Environment, Perceptions

There is a line from an old Kingston Trio song: "The whole world is festering with unhappy souls!" Sadly, this seems to represent the present day situation, locally--Wisconsin--nationally and internationally, even more than in 1959 when this song, "The Merry Minuet", was recorded. There are many unhappy souls in our world today. This is sad, as there is much beauty around us that often is lost in the Sturm und Drang of discontent and worse. The Desiderata says it well: With all its sham, drudgery, and broken dreams, it is still a beautiful world. Hopefully I can lighten the atmosphere just a little.

Well, here we are well into fall again. The tree colors are a bit past peak but still vibrant and intense. This beauty of Nature is around us all the time, not just during leaf turning time a few weeks each year. But this was a good one. I think we tend to take the beauty of our world for granted, not realizing what a miracle and gift it is.

I have in a previous blog discussed color and the miraculous process involved in creating it, so will not repeat except to reiterate that there is no practical purpose to most of Nature's colors except to pleasure us.
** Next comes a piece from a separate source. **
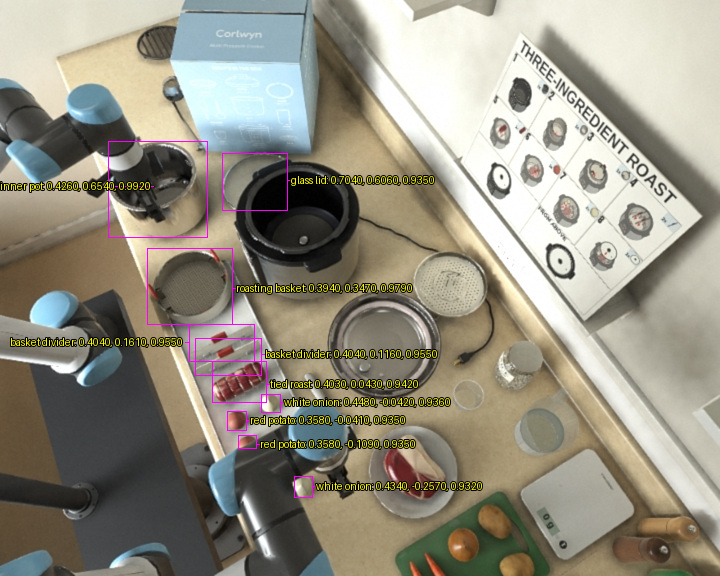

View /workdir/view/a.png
There is no evolutionary impetus that can be assigned to the variety of beauty that surrounds us. Sadly, I'm afraid most folks do not notice or appreciate it.

Some of us think we have to travel to "see the colors," missing what is literally under our noses. The photos in this post were all taken this past week within two blocks of my home, two in my yard. Yes, Door County is spectacular, but even the small scenes of beauty always around us can pleasure the soul without burning a lot of costly gas.


It's not just in fall that the wondrous gift of Nature's beauty abounds. Winter's serene blanket of silent snow in its white purity is a pleasant and calming vista. Incidentally, did you ever wonder why snow is such a brilliant white? After all, it's just frozen water. Water is colorless as is ice. How does it get so intense white? I don't want to spoil the image, but it in itself is a miracle.

Snowflakes consist of relatively large spaces with arms containing various-sized elements. When sunlight, composed of all colors, strikes a layer of snow, some penetrates the surface and is reflected by precisely sized snowflake elements. All colors are reflected but mixed in the process, bouncing around inside the pile of snowflakes. This mixing of color wavelengths creates the white color, where just simple reflectance, as by a mirror or sheen of water, would appear clear and colorless. Now tell me that's not a miracle!

Winter also displays for us that most colorful of birds, the bright red Cardinal, who seems even more intensely crimson in winter. In spring, flowers, trees and plants awake and begin to bloom. The songbirds return and the drab Goldfinch regains his brilliant yellow and black plumage. In summer, everything is lush and green, and brilliantly hued flowers are everywhere. Farmlands come to life with the promise of bounty. Then we're back to fall.

I believe that beauty in Nature is a gift from God, who is not just the Master Designer but also a consummate artist. I believe that it exists only to pleasure us, a wondrous gift. The natural world would function just as well in shades of gray; the sky would still be there in its true color, the blackness of space. Yet it is a wonderfully pleasing blue--most of the time--a fascinating process in itself. The rainbow with its palette of primary colors has its scientific explanation as the prism effect of water droplets. This explanation defies reason because of the precision of the color separation and shape of the bow. I don't buy it.

So, regardless of whether or not you subscribe to the heavenly gift idea or prefer to believe in fortuitous evolutionary happenstance, beauty in Nature is a gift that we should spend much more time enjoying, perhaps forgetting our anger and resentments at least for a time. Would that the beauty of Creation uplifts our character and inspires greater civility. Then maybe some of the world's festering will begin to heal.

It is to hope.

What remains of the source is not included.